1. Avoid heavy breakfasts packed with saturated fat like ham, bacon and eggs; instead, start your day with lighter alternatives like high-fiber, hearty oatmeal and delicious yogurt and granola parfaits.
2. When you crave a snack, instead of eating processed, high-fat snack food like potato chips, reach for nuts. Whether your preference is peanuts, cashews or almonds, nuts are an excellent source of protein. And because nuts are high in fat (the good, monounsaturated kind), eating just a handful will satisfy your hunger. Toss in raisins or dried fruit for the perfect healthy snack.
3. Give your cholesterol a break and try cooking a vegetarian meal once a week. You’ll be surprised how much you enjoy a light, meatless meal every so often.

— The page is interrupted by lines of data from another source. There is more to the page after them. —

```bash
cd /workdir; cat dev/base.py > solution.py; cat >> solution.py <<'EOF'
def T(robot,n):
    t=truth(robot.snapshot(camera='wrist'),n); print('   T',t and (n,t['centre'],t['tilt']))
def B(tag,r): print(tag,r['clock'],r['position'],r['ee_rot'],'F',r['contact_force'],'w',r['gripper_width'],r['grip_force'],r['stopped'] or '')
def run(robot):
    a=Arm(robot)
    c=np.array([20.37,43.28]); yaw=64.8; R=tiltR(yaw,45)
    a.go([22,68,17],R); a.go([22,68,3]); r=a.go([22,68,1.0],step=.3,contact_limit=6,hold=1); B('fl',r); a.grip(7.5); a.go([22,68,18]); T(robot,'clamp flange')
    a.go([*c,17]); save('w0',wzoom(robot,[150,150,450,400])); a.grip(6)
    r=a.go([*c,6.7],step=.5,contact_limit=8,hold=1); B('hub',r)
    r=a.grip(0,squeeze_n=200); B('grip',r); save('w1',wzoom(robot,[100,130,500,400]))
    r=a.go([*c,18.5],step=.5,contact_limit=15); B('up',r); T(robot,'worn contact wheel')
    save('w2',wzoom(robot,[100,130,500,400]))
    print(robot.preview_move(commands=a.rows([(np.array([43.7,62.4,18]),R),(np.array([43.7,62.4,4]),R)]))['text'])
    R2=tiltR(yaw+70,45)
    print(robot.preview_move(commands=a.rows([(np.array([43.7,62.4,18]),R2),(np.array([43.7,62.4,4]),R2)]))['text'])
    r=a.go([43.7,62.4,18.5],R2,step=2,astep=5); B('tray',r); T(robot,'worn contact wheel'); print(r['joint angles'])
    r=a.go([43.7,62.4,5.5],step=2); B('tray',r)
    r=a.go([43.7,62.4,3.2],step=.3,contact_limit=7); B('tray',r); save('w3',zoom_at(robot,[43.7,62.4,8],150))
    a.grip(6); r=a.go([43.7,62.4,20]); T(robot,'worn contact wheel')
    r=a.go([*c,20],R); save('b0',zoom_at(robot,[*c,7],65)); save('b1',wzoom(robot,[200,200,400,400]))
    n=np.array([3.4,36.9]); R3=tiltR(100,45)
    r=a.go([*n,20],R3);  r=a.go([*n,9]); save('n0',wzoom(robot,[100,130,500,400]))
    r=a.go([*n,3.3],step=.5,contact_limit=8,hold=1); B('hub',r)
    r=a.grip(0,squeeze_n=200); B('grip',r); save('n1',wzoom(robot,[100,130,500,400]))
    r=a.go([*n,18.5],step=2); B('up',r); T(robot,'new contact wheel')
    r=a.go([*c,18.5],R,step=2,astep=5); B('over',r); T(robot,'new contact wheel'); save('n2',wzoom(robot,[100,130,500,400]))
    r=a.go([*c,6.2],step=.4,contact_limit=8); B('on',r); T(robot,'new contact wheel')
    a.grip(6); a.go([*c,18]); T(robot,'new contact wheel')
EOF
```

4. Instead of reaching for a candy bar when you crave sweets, always keep fresh fruit around, such as apples, oranges and bananas. The natural sugars and fiber from fruit break down slowly and help to keep blood-sugar levels stable.
5. Keep plenty of leafy greens around and make salads with every dinner. Side salads are an easy way to get in several servings of vegetables each day. Avoid high-fat, high-calorie bottled salad dressings; make your own healthier alternatives with olive oil, vinegar and seasonings.
6. In recent years, countless medical studies have shown that fish is one of the healthiest foods you can eat. Omega-3 fatty acids found in fish, especially cold-water varieties such as salmon, combat Alzheimer’s disease and are good for your heart. Try cooking fish at least once a week for a high-protein, low-fat meal.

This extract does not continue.